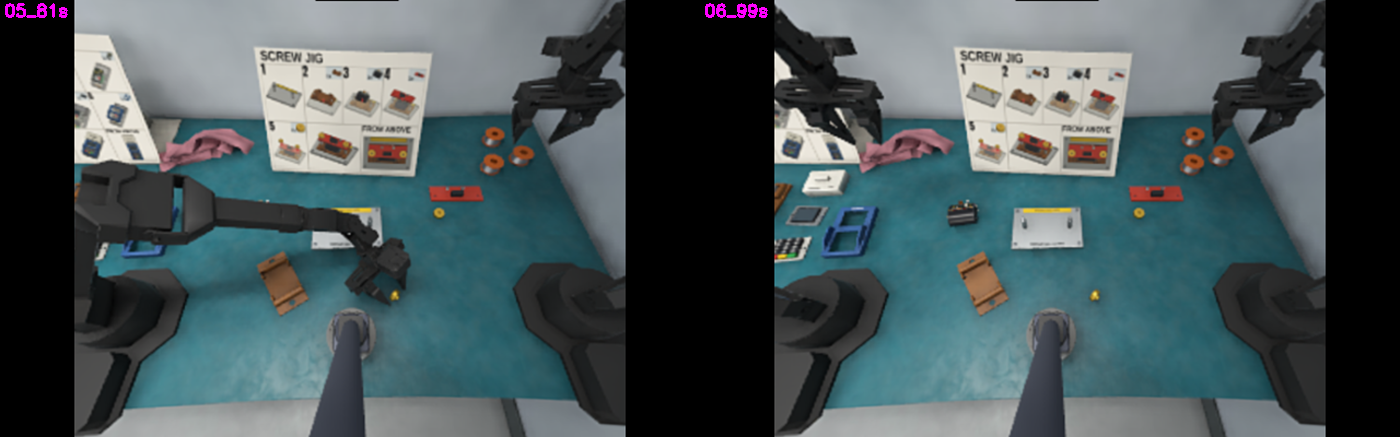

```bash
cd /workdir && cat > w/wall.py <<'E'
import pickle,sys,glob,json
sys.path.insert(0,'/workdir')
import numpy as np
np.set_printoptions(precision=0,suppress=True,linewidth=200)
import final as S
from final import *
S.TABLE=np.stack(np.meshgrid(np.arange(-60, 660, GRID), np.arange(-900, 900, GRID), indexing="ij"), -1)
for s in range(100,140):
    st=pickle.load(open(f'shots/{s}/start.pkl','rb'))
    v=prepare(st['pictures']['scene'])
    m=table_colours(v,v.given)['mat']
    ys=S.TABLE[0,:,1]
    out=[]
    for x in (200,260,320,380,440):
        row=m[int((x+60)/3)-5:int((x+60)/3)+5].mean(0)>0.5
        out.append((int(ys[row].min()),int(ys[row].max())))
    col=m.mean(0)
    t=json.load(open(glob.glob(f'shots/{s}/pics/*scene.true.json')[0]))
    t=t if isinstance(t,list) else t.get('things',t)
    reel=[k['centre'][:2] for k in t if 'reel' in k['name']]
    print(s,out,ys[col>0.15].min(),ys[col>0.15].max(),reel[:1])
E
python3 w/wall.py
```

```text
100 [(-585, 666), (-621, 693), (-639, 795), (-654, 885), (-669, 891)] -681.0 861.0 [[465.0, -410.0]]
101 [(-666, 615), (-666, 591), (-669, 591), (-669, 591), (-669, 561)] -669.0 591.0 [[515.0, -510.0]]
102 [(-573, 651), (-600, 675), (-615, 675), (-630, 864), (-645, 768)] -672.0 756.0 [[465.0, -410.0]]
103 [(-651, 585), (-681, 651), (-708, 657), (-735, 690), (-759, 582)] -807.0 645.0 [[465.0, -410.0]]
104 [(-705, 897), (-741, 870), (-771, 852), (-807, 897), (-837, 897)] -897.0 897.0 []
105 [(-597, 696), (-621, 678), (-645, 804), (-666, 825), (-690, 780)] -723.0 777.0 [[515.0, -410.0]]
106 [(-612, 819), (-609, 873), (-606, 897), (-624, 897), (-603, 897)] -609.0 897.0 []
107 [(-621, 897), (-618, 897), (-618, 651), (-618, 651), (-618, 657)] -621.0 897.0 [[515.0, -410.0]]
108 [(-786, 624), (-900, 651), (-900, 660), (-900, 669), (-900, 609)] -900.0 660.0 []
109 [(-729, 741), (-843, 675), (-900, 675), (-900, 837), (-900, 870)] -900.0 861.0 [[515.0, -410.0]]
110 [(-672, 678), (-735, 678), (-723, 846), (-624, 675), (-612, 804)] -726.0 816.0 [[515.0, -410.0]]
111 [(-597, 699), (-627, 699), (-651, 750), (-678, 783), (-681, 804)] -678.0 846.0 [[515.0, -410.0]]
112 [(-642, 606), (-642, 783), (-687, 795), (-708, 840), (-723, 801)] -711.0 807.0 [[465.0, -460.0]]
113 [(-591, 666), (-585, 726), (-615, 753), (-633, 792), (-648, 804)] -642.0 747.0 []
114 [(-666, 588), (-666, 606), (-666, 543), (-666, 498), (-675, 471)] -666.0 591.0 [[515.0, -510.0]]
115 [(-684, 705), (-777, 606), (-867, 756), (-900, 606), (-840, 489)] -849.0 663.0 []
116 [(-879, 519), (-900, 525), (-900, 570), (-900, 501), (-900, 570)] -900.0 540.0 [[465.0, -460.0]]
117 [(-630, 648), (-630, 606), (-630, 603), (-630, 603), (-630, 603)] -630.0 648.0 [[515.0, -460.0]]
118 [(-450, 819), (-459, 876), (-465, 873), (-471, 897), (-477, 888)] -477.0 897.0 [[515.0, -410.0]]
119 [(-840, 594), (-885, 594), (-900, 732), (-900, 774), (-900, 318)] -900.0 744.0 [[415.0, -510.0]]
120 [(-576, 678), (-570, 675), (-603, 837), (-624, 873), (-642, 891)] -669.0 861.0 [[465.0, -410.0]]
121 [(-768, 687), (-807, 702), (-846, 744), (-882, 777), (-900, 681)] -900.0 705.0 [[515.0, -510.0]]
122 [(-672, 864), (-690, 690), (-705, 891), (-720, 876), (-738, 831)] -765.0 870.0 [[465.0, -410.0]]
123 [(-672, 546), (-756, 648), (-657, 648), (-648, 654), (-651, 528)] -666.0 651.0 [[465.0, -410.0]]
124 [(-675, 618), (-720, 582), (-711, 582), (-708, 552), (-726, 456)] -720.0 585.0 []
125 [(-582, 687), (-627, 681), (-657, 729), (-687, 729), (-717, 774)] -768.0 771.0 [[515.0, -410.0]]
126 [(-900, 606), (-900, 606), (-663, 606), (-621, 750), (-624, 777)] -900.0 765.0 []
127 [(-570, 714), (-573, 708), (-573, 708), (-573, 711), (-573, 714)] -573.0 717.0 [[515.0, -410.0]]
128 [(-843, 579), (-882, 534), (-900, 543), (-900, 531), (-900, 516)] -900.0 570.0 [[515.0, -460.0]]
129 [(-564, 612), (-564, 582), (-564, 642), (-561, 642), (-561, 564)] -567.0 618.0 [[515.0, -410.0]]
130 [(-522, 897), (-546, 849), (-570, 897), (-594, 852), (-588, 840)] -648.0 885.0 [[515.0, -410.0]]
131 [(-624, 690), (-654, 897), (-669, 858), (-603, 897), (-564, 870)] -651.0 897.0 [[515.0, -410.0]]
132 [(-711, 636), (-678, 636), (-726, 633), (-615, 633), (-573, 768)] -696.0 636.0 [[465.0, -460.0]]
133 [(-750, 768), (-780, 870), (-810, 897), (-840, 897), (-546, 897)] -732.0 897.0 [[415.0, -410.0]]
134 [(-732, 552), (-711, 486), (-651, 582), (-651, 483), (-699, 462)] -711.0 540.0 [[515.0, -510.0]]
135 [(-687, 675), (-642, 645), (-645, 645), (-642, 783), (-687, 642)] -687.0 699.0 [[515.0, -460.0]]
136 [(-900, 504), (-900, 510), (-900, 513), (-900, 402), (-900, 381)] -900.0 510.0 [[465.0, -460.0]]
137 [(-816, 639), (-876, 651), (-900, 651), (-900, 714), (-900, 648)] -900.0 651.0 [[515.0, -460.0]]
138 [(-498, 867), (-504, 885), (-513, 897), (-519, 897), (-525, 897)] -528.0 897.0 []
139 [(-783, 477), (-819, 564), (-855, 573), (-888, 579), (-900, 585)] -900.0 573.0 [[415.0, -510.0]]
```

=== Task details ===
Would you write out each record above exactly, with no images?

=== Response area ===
```bash
cd /workdir && cat > w/wall.py <<'E'
import pickle,sys,glob,json
sys.path.insert(0,'/workdir')
import numpy as np
np.set_printoptions(precision=0,suppress=True,linewidth=200)
import final as S
from final import *
S.TABLE=np.stack(np.meshgrid(np.arange(-60, 660, GRID), np.arange(-900, 900, GRID), indexing="ij"), -1)
for s in range(100,140):
    st=pickle.load(open(f'shots/{s}/start.pkl','rb'))
    v=prepare(st['pictures']['scene'])
    m=table_colours(v,v.given)['mat']
    ys=S.TABLE[0,:,1]
    out=[]
    for x in (200,260,320,380,440):
        row=m[int((x+60)/3)-5:int((x+60)/3)+5].mean(0)>0.5
        out.append((int(ys[row].min()),int(ys[row].max())))
    col=m.mean(0)
    t=json.load(open(glob.glob(f'shots/{s}/pics/*scene.true.json')[0]))
    t=t if isinstance(t,list) else t.get('things',t)
    reel=[k['centre'][:2] for k in t if 'reel' in k['name']]
    print(s,out,ys[col>0.15].min(),ys[col>0.15].max(),reel[:1])
E
python3 w/wall.py
```

```text
100 [(-585, 666), (-621, 693), (-639, 795), (-654, 885), (-669, 891)] -681.0 861.0 [[465.0, -410.0]]
101 [(-666, 615), (-666, 591), (-669, 591), (-669, 591), (-669, 561)] -669.0 591.0 [[515.0, -510.0]]
102 [(-573, 651), (-600, 675), (-615, 675), (-630, 864), (-645, 768)] -672.0 756.0 [[465.0, -410.0]]
103 [(-651, 585), (-681, 651), (-708, 657), (-735, 690), (-759, 582)] -807.0 645.0 [[465.0, -410.0]]
104 [(-705, 897), (-741, 870), (-771, 852), (-807, 897), (-837, 897)] -897.0 897.0 []
105 [(-597, 696), (-621, 678), (-645, 804), (-666, 825), (-690, 780)] -723.0 777.0 [[515.0, -410.0]]
106 [(-612, 819), (-609, 873), (-606, 897), (-624, 897), (-603, 897)] -609.0 897.0 []
107 [(-621, 897), (-618, 897), (-618, 651), (-618, 651), (-618, 657)] -621.0 897.0 [[515.0, -410.0]]
108 [(-786, 624), (-900, 651), (-900, 660), (-900, 669), (-900, 609)] -900.0 660.0 []
109 [(-729, 741), (-843, 675), (-900, 675), (-900, 837), (-900, 870)] -900.0 861.0 [[515.0, -410.0]]
110 [(-672, 678), (-735, 678), (-723, 846), (-624, 675), (-612, 804)] -726.0 816.0 [[515.0, -410.0]]
111 [(-597, 699), (-627, 699), (-651, 750), (-678, 783), (-681, 804)] -678.0 846.0 [[515.0, -410.0]]
112 [(-642, 606), (-642, 783), (-687, 795), (-708, 840), (-723, 801)] -711.0 807.0 [[465.0, -460.0]]
113 [(-591, 666), (-585, 726), (-615, 753), (-633, 792), (-648, 804)] -642.0 747.0 []
114 [(-666, 588), (-666, 606), (-666, 543), (-666, 498), (-675, 471)] -666.0 591.0 [[515.0, -510.0]]
115 [(-684, 705), (-777, 606), (-867, 756), (-900, 606), (-840, 489)] -849.0 663.0 []
116 [(-879, 519), (-900, 525), (-900, 570), (-900, 501), (-900, 570)] -900.0 540.0 [[465.0, -460.0]]
117 [(-630, 648), (-630, 606), (-630, 603), (-630, 603), (-630, 603)] -630.0 648.0 [[515.0, -460.0]]
118 [(-450, 819), (-459, 876), (-465, 873), (-471, 897), (-477, 888)] -477.0 897.0 [[515.0, -410.0]]
119 [(-840, 594), (-885, 594), (-900, 732), (-900, 774), (-900, 318)] -900.0 744.0 [[415.0, -510.0]]
120 [(-576, 678), (-570, 675), (-603, 837), (-624, 873), (-642, 891)] -669.0 861.0 [[465.0, -410.0]]
121 [(-768, 687), (-807, 702), (-846, 744), (-882, 777), (-900, 681)] -900.0 705.0 [[515.0, -510.0]]
122 [(-672, 864), (-690, 690), (-705, 891), (-720, 876), (-738, 831)] -765.0 870.0 [[465.0, -410.0]]
123 [(-672, 546), (-756, 648), (-657, 648), (-648, 654), (-651, 528)] -666.0 651.0 [[465.0, -410.0]]
124 [(-675, 618), (-720, 582), (-711, 582), (-708, 552), (-726, 456)] -720.0 585.0 []
125 [(-582, 687), (-627, 681), (-657, 729), (-687, 729), (-717, 774)] -768.0 771.0 [[515.0, -410.0]]
126 [(-900, 606), (-900, 606), (-663, 606), (-621, 750), (-624, 777)] -900.0 765.0 []
127 [(-570, 714), (-573, 708), (-573, 708), (-573, 711), (-573, 714)] -573.0 717.0 [[515.0, -410.0]]
128 [(-843, 579), (-882, 534), (-900, 543), (-900, 531), (-900, 516)] -900.0 570.0 [[515.0, -460.0]]
129 [(-564, 612), (-564, 582), (-564, 642), (-561, 642), (-561, 564)] -567.0 618.0 [[515.0, -410.0]]
130 [(-522, 897), (-546, 849), (-570, 897), (-594, 852), (-588, 840)] -648.0 885.0 [[515.0, -410.0]]
131 [(-624, 690), (-654, 897), (-669, 858), (-603, 897), (-564, 870)] -651.0 897.0 [[515.0, -410.0]]
132 [(-711, 636), (-678, 636), (-726, 633), (-615, 633), (-573, 768)] -696.0 636.0 [[465.0, -460.0]]
133 [(-750, 768), (-780, 870), (-810, 897), (-840, 897), (-546, 897)] -732.0 897.0 [[415.0, -410.0]]
134 [(-732, 552), (-711, 486), (-651, 582), (-651, 483), (-699, 462)] -711.0 540.0 [[515.0, -510.0]]
135 [(-687, 675), (-642, 645), (-645, 645), (-642, 783), (-687, 642)] -687.0 699.0 [[515.0, -460.0]]
136 [(-900, 504), (-900, 510), (-900, 513), (-900, 402), (-900, 381)] -900.0 510.0 [[465.0, -460.0]]
137 [(-816, 639), (-876, 651), (-900, 651), (-900, 714), (-900, 648)] -900.0 651.0 [[515.0, -460.0]]
138 [(-498, 867), (-504, 885), (-513, 897), (-519, 897), (-525, 897)] -528.0 897.0 []
139 [(-783, 477), (-819, 564), (-855, 573), (-888, 579), (-900, 585)] -900.0 573.0 [[415.0, -510.0]]
```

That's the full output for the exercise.